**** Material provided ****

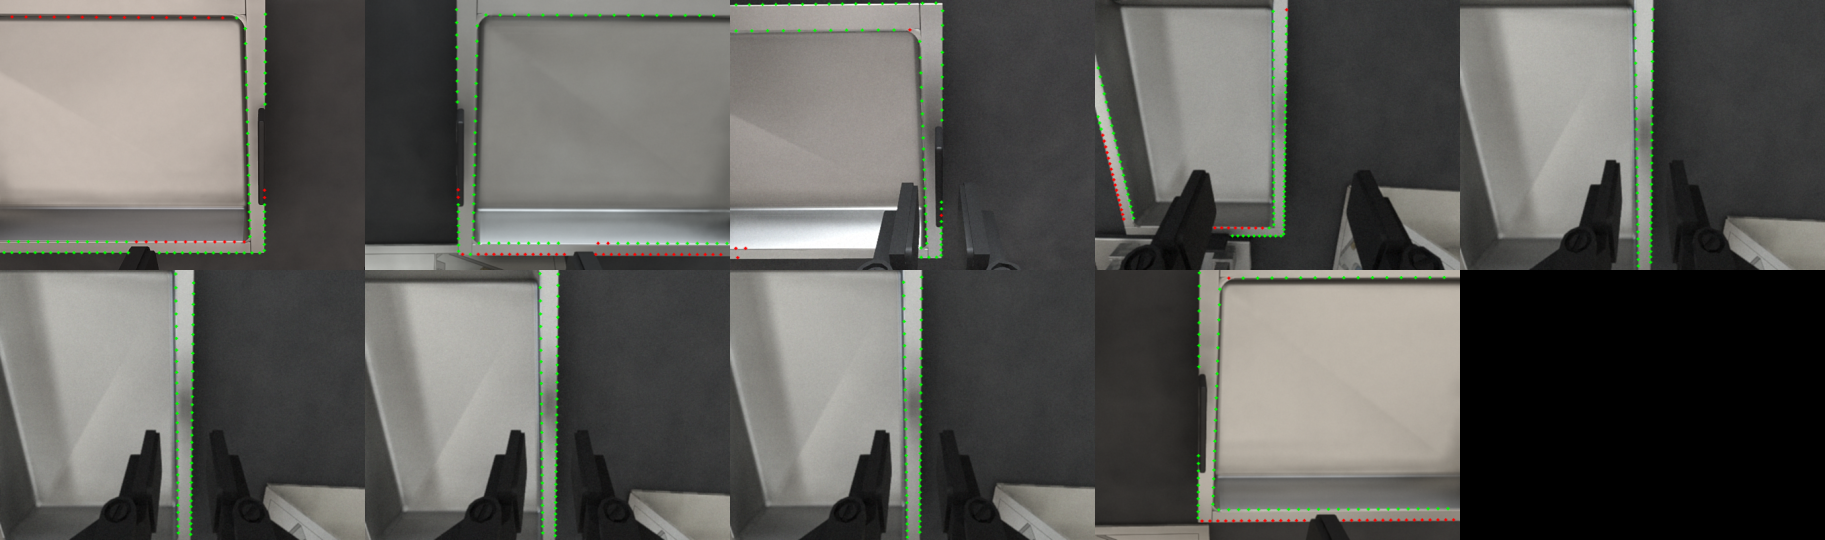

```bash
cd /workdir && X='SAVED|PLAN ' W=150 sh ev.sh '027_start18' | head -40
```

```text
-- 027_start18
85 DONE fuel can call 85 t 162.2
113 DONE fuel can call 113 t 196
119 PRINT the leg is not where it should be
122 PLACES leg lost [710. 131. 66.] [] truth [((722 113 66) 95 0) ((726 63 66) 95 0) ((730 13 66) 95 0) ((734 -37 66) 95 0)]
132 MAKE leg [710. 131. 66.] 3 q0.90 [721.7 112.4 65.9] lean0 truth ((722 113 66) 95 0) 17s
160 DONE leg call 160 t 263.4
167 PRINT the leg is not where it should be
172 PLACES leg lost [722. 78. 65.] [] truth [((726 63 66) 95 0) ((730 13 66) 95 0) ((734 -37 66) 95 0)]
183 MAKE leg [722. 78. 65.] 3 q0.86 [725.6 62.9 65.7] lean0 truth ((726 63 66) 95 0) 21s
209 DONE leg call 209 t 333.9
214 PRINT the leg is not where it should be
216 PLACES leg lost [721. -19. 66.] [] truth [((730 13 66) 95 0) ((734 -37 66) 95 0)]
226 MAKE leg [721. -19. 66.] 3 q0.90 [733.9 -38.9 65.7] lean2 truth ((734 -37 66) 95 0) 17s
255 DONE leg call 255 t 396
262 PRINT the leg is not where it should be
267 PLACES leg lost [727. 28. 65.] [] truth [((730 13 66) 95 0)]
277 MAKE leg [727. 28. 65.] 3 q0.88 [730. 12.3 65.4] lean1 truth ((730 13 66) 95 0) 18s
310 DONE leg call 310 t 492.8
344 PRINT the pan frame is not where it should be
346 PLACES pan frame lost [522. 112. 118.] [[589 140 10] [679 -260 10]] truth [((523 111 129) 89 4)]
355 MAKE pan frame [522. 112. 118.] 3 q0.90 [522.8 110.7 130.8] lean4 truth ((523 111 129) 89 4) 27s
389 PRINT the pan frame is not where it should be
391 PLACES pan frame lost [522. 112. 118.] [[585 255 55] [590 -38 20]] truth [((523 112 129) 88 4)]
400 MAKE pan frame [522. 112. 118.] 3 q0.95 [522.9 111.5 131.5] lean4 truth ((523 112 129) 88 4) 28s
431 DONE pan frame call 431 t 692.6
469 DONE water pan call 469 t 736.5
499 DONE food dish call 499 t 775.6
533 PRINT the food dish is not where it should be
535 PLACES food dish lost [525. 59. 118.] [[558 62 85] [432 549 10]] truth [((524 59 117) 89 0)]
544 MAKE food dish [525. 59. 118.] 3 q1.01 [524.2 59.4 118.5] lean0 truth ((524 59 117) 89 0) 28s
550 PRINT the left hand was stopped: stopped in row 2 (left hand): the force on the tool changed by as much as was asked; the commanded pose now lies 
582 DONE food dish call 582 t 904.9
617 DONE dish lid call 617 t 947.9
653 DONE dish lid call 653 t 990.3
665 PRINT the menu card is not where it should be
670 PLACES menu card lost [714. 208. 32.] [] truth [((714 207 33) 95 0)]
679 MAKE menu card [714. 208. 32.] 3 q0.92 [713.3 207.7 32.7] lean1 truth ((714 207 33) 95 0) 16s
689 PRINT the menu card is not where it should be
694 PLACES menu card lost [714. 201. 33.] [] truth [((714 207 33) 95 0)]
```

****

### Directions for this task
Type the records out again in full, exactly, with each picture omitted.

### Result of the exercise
```bash
cd /workdir && X='SAVED|PLAN ' W=150 sh ev.sh '027_start18' | head -40
```

```text
-- 027_start18
85 DONE fuel can call 85 t 162.2
113 DONE fuel can call 113 t 196
119 PRINT the leg is not where it should be
122 PLACES leg lost [710. 131. 66.] [] truth [((722 113 66) 95 0) ((726 63 66) 95 0) ((730 13 66) 95 0) ((734 -37 66) 95 0)]
132 MAKE leg [710. 131. 66.] 3 q0.90 [721.7 112.4 65.9] lean0 truth ((722 113 66) 95 0) 17s
160 DONE leg call 160 t 263.4
167 PRINT the leg is not where it should be
172 PLACES leg lost [722. 78. 65.] [] truth [((726 63 66) 95 0) ((730 13 66) 95 0) ((734 -37 66) 95 0)]
183 MAKE leg [722. 78. 65.] 3 q0.86 [725.6 62.9 65.7] lean0 truth ((726 63 66) 95 0) 21s
209 DONE leg call 209 t 333.9
214 PRINT the leg is not where it should be
216 PLACES leg lost [721. -19. 66.] [] truth [((730 13 66) 95 0) ((734 -37 66) 95 0)]
226 MAKE leg [721. -19. 66.] 3 q0.90 [733.9 -38.9 65.7] lean2 truth ((734 -37 66) 95 0) 17s
255 DONE leg call 255 t 396
262 PRINT the leg is not where it should be
267 PLACES leg lost [727. 28. 65.] [] truth [((730 13 66) 95 0)]
277 MAKE leg [727. 28. 65.] 3 q0.88 [730. 12.3 65.4] lean1 truth ((730 13 66) 95 0) 18s
310 DONE leg call 310 t 492.8
344 PRINT the pan frame is not where it should be
346 PLACES pan frame lost [522. 112. 118.] [[589 140 10] [679 -260 10]] truth [((523 111 129) 89 4)]
355 MAKE pan frame [522. 112. 118.] 3 q0.90 [522.8 110.7 130.8] lean4 truth ((523 111 129) 89 4) 27s
389 PRINT the pan frame is not where it should be
391 PLACES pan frame lost [522. 112. 118.] [[585 255 55] [590 -38 20]] truth [((523 112 129) 88 4)]
400 MAKE pan frame [522. 112. 118.] 3 q0.95 [522.9 111.5 131.5] lean4 truth ((523 112 129) 88 4) 28s
431 DONE pan frame call 431 t 692.6
469 DONE water pan call 469 t 736.5
499 DONE food dish call 499 t 775.6
533 PRINT the food dish is not where it should be
535 PLACES food dish lost [525. 59. 118.] [[558 62 85] [432 549 10]] truth [((524 59 117) 89 0)]
544 MAKE food dish [525. 59. 118.] 3 q1.01 [524.2 59.4 118.5] lean0 truth ((524 59 117) 89 0) 28s
550 PRINT the left hand was stopped: stopped in row 2 (left hand): the force on the tool changed by as much as was asked; the commanded pose now lies 
582 DONE food dish call 582 t 904.9
617 DONE dish lid call 617 t 947.9
653 DONE dish lid call 653 t 990.3
665 PRINT the menu card is not where it should be
670 PLACES menu card lost [714. 208. 32.] [] truth [((714 207 33) 95 0)]
679 MAKE menu card [714. 208. 32.] 3 q0.92 [713.3 207.7 32.7] lean1 truth ((714 207 33) 95 0) 16s
689 PRINT the menu card is not where it should be
694 PLACES menu card lost [714. 201. 33.] [] truth [((714 207 33) 95 0)]
```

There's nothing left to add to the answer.